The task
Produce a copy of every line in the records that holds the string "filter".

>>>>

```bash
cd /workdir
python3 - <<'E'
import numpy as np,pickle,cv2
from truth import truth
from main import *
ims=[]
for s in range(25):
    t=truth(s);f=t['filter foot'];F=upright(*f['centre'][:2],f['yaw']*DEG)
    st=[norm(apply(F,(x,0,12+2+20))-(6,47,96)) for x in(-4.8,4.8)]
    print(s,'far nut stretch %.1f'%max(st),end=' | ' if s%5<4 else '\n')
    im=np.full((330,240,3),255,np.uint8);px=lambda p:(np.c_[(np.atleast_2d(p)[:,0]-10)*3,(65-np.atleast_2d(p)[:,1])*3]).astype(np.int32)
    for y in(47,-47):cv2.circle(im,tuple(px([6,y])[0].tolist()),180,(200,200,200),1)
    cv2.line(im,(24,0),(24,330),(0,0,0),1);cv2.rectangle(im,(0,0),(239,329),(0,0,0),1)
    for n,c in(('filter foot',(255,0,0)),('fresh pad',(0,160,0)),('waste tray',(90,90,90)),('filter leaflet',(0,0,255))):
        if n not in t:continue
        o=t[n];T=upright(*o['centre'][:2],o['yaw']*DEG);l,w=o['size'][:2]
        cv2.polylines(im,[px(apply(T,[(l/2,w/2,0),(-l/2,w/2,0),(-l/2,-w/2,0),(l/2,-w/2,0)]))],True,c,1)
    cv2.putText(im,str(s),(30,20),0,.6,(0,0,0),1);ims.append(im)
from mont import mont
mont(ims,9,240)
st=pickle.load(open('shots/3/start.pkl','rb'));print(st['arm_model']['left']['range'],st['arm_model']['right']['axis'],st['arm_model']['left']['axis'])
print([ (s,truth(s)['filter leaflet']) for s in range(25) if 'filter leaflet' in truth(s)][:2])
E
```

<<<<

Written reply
    t=truth(s);f=t['filter foot'];F=upright(*f['centre'][:2],f['yaw']*DEG)
    for n,c in(('filter foot',(255,0,0)),('fresh pad',(0,160,0)),('waste tray',(90,90,90)),('filter leaflet',(0,0,255))):
print([ (s,truth(s)['filter leaflet']) for s in range(25) if 'filter leaflet' in truth(s)][:2])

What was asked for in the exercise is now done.